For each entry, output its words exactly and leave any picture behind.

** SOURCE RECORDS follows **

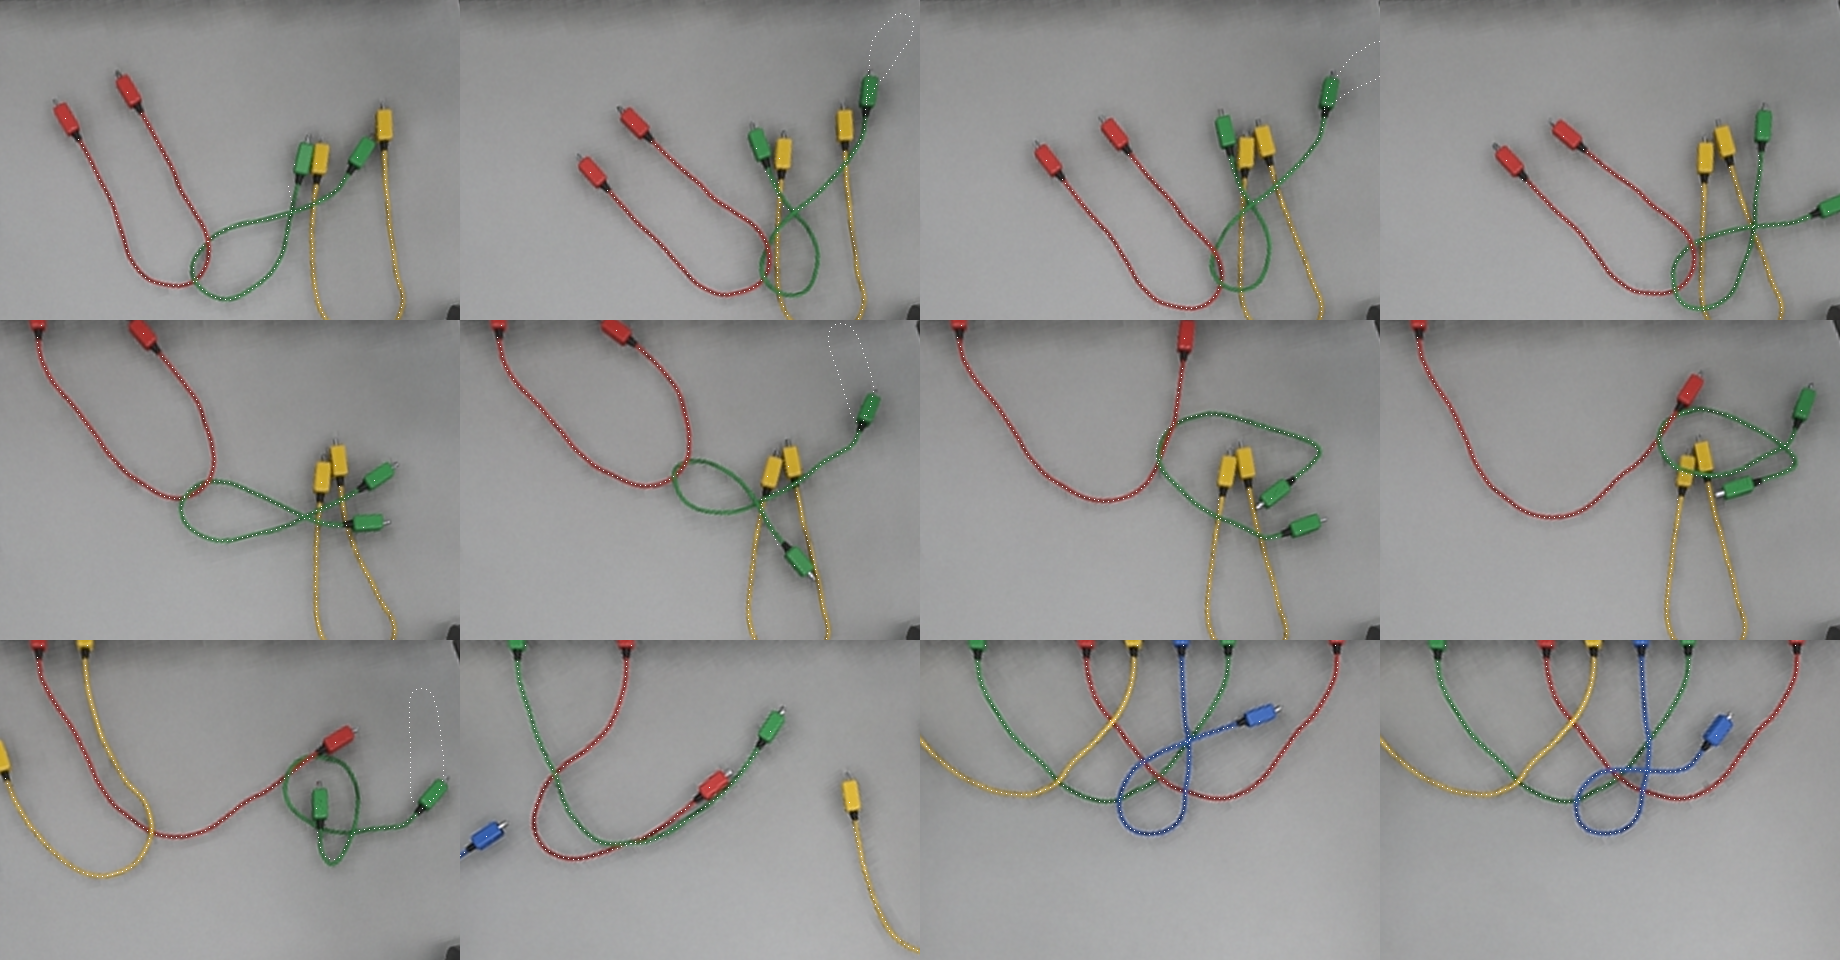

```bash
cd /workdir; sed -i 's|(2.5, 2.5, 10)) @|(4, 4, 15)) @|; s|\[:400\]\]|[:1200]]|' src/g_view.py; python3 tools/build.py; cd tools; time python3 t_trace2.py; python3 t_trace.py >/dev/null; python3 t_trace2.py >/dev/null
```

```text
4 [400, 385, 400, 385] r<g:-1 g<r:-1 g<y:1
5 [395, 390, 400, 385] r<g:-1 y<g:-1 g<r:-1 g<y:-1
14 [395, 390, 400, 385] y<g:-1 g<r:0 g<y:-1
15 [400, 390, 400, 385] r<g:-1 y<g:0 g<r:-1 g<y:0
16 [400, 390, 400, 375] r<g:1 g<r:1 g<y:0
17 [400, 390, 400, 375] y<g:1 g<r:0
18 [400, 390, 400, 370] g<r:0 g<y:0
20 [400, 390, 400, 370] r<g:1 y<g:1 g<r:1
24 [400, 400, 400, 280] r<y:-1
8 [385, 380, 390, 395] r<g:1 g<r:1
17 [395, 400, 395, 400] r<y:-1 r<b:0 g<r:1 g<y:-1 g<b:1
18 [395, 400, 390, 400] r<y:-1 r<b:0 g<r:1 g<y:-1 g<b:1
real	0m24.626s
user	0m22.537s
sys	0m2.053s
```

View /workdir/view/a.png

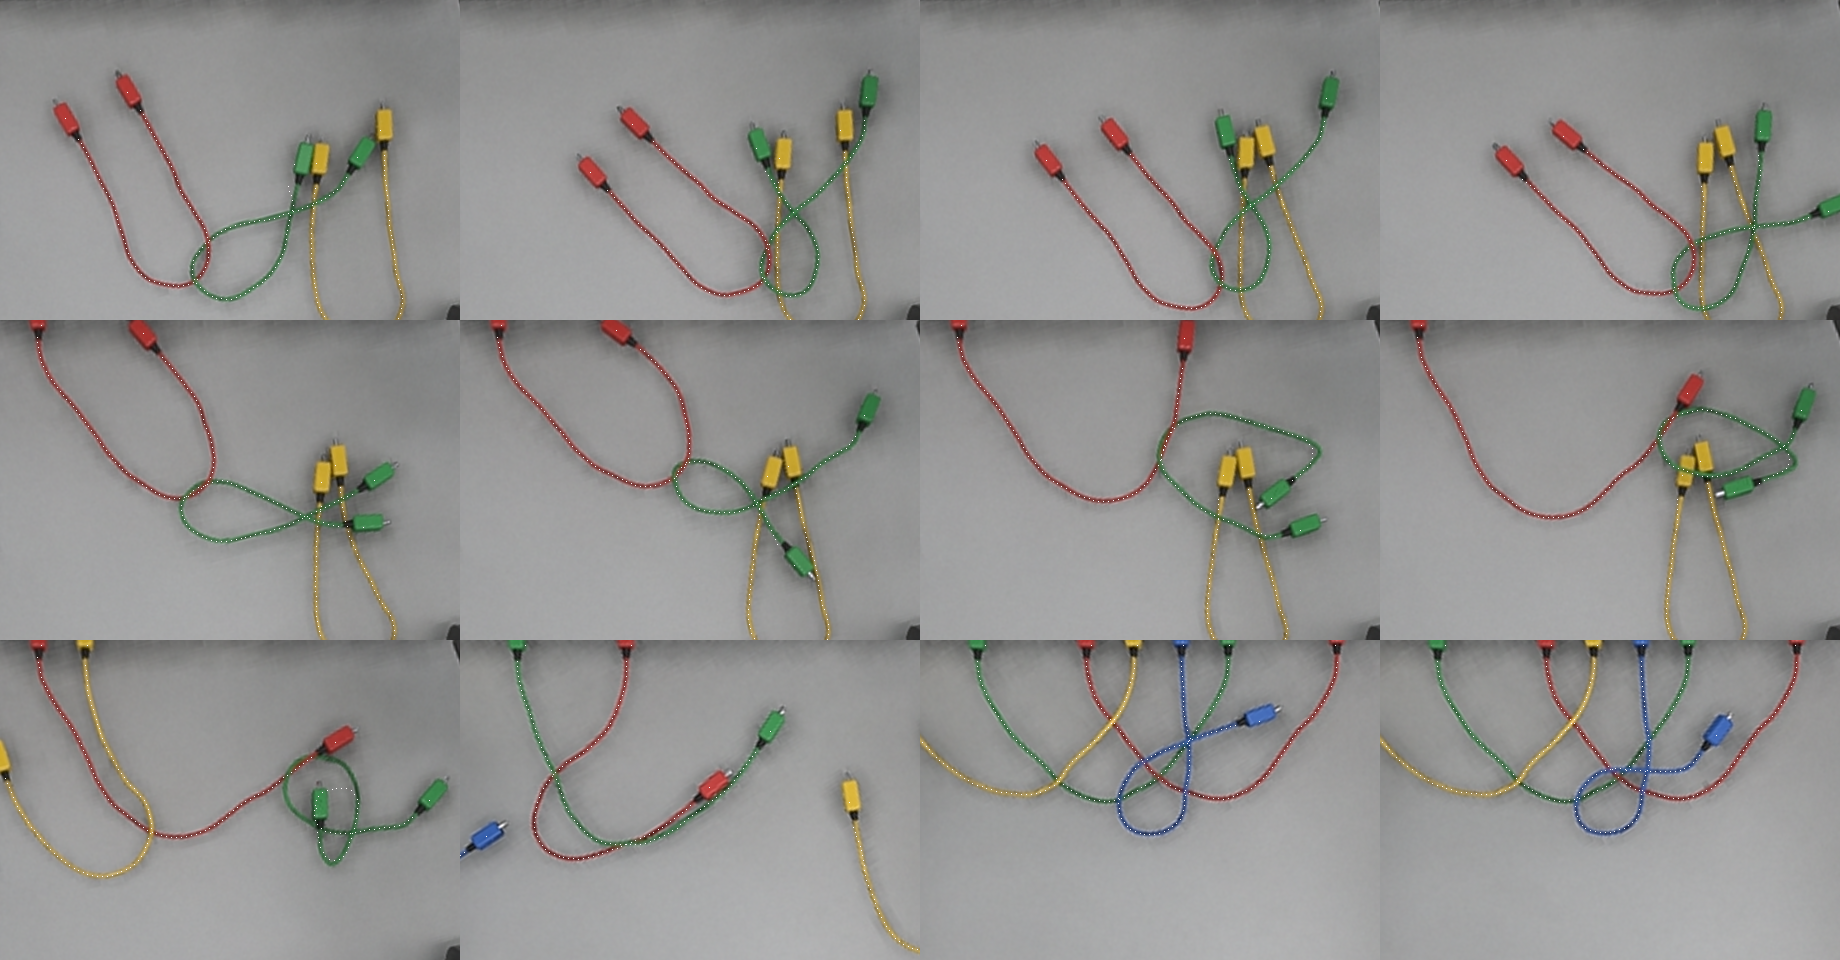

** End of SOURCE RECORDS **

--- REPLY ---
```bash
cd /workdir; sed -i 's|(2.5, 2.5, 10)) @|(4, 4, 15)) @|; s|\[:400\]\]|[:1200]]|' src/g_view.py; python3 tools/build.py; cd tools; time python3 t_trace2.py; python3 t_trace.py >/dev/null; python3 t_trace2.py >/dev/null
```

```text
4 [400, 385, 400, 385] r<g:-1 g<r:-1 g<y:1
5 [395, 390, 400, 385] r<g:-1 y<g:-1 g<r:-1 g<y:-1
14 [395, 390, 400, 385] y<g:-1 g<r:0 g<y:-1
15 [400, 390, 400, 385] r<g:-1 y<g:0 g<r:-1 g<y:0
16 [400, 390, 400, 375] r<g:1 g<r:1 g<y:0
17 [400, 390, 400, 375] y<g:1 g<r:0
18 [400, 390, 400, 370] g<r:0 g<y:0
20 [400, 390, 400, 370] r<g:1 y<g:1 g<r:1
24 [400, 400, 400, 280] r<y:-1
8 [385, 380, 390, 395] r<g:1 g<r:1
17 [395, 400, 395, 400] r<y:-1 r<b:0 g<r:1 g<y:-1 g<b:1
18 [395, 400, 390, 400] r<y:-1 r<b:0 g<r:1 g<y:-1 g<b:1
real	0m24.626s
user	0m22.537s
sys	0m2.053s
```

View /workdir/view/a.png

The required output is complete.